Alejandro Silva

Personal information
- Full name: Alejandro Daniel Silva González
- Date of birth: 4 September 1989 (age 35)
- Place of birth: Montevideo, Uruguay
- Height: 1.78 m (5 ft 10 in)
- Position(s): Right midfielder, Right-back

Team information
- Current team: Libertad
- Number: 13

Youth career
- Danubio
- Central Español
- Fénix

Senior career*
- Years: Team / Apps / (Gls)
- 2010–2012: Fénix / 39 / (4)
- 2012–2013: Olimpia / 45 / (9)
- 2014–2018: Lanús / 58 / (6)
- 2014: → Peñarol (loan) / 12 / (0)
- 2015–2016: → Olimpia (loan) / 38 / (18)
- 2018: Montreal Impact / 31 / (5)
- 2019–2023: Olimpia / 160 / (44)
- 2024–: Libertad / 21 / (2)

International career
- 2012: Uruguay U23 / 1 / (0)
- 2013–2017: Uruguay / 4 / (0)

= Alejandro Silva (footballer, born 1989) =

Uruguayan footballer (born 1989)

Alejandro Daniel Silva González (born 4 September 1989) is a Uruguayan professional footballer who plays as a right midfielder for Paraguayan Primera División club Libertad.

He is a two-footed player with the ability to defend, run with the ball, set up goals and score as well.

==Early life==
In his adolescence, Silva believed that football was not for him and opted to work.
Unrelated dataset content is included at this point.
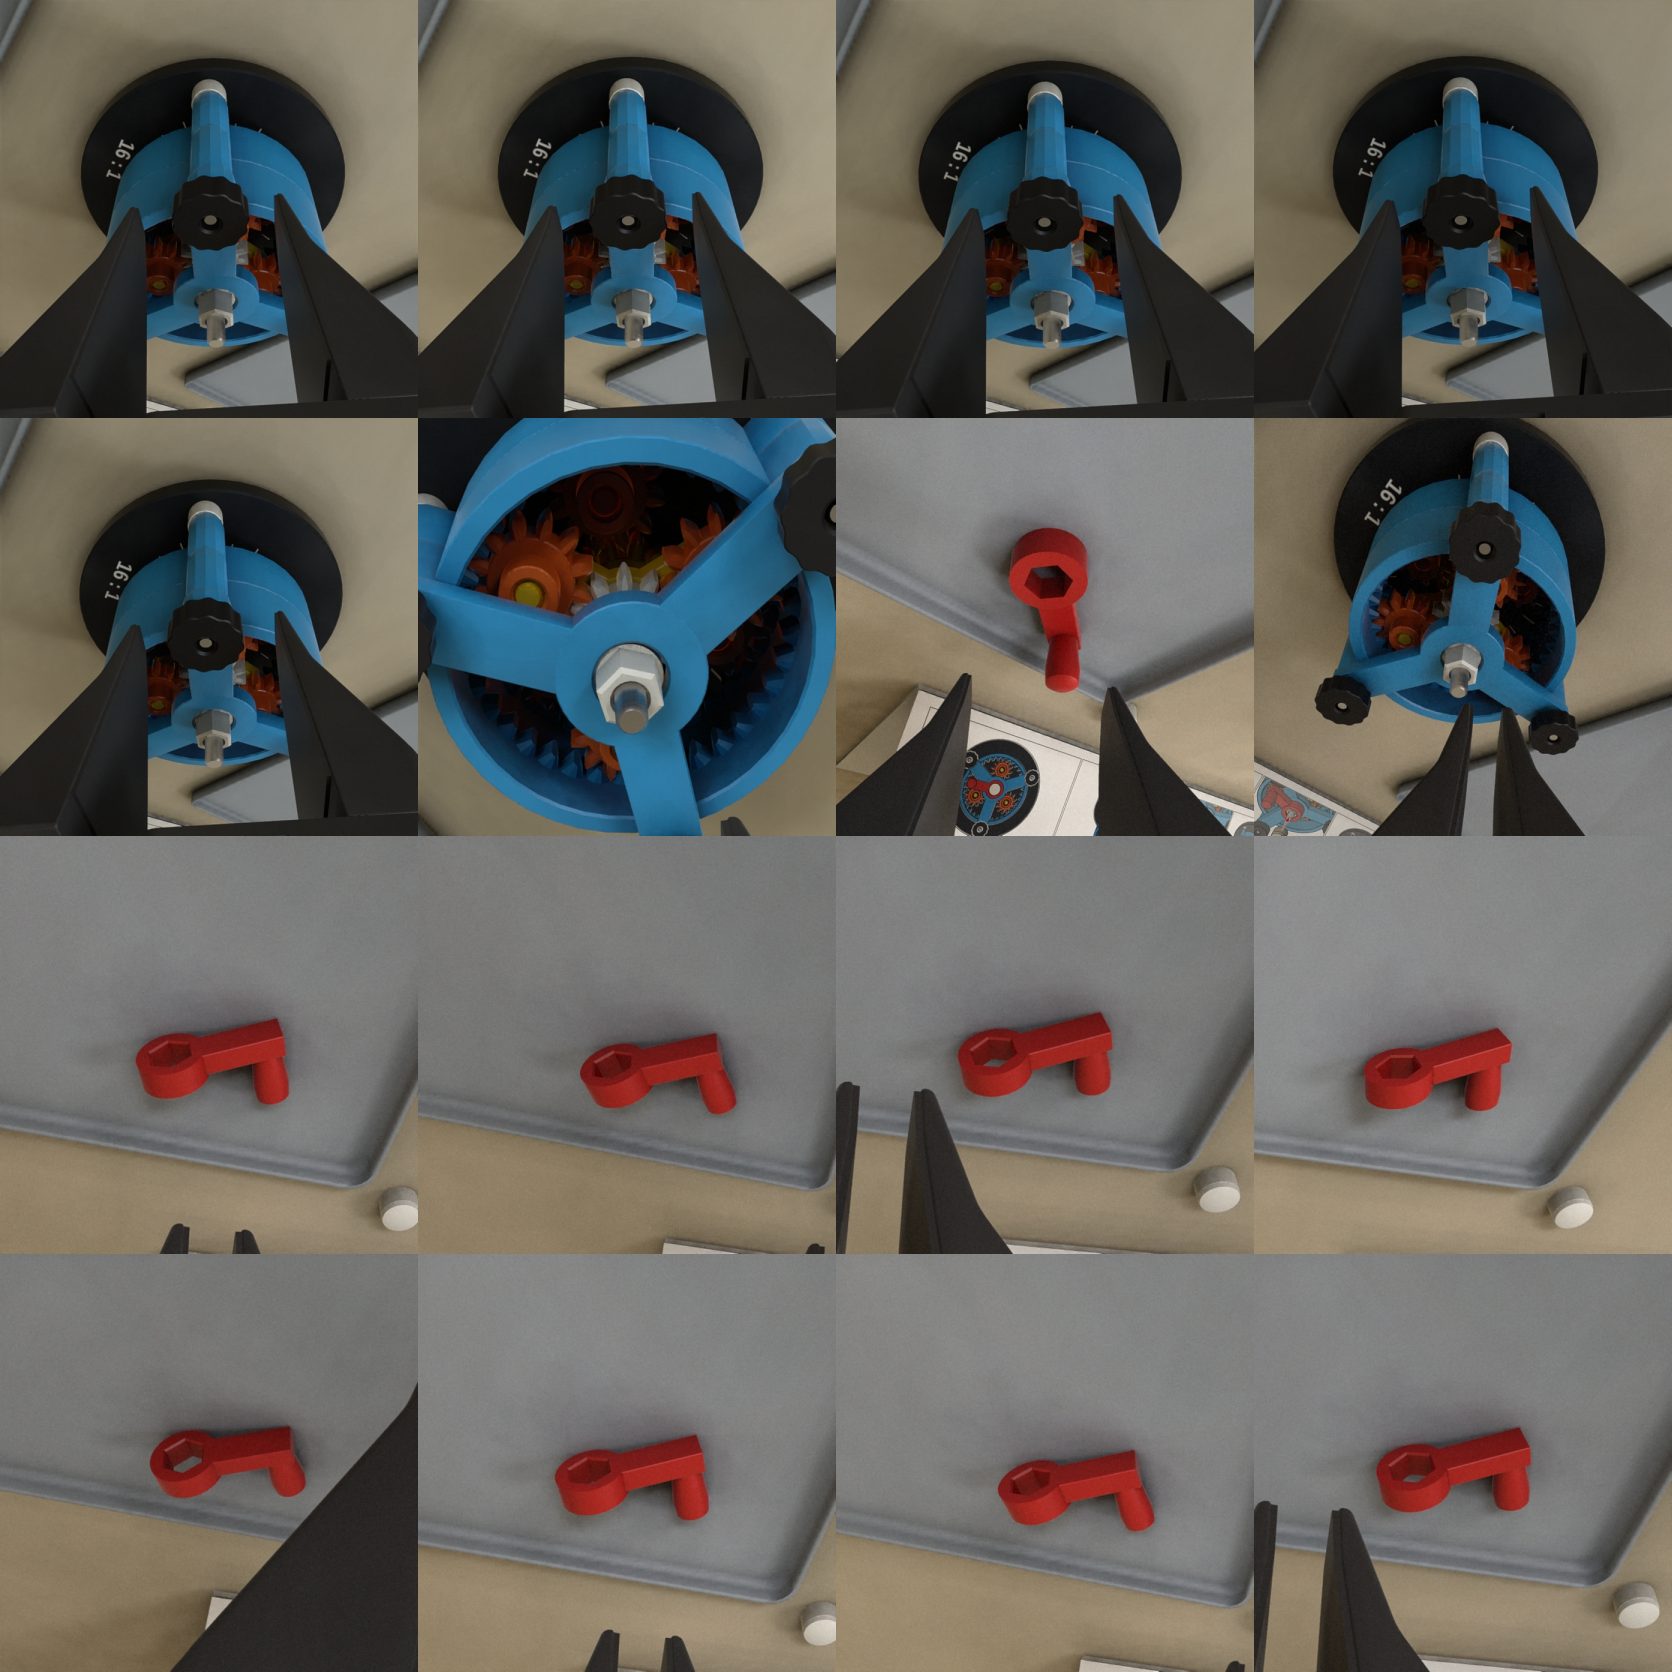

He worked as pizza delivery boy and in some more jobs. But one day, playing a neighborhood amateur championship, he was seen by Mario Icardo, director of Boston River, which saw on him many conditions and decided to take him to the club. After making the pre-season, the manager at exercise decided that it would not consider him for the team.

Taking advantage that he was already physically fit, and with the support of his family, Silva went to try his luck at Centro Atlético Fénix where he was seen by Rosario Martínez who decided to call him to play for the reserve team.

==Career==
Silva made his professional debut for Fénix on 23 January 2013 against River Plate playing the whole match. He played with the club the Copa Sudamericana being eliminated in first stage by the subsequent champions Universidad de Chile.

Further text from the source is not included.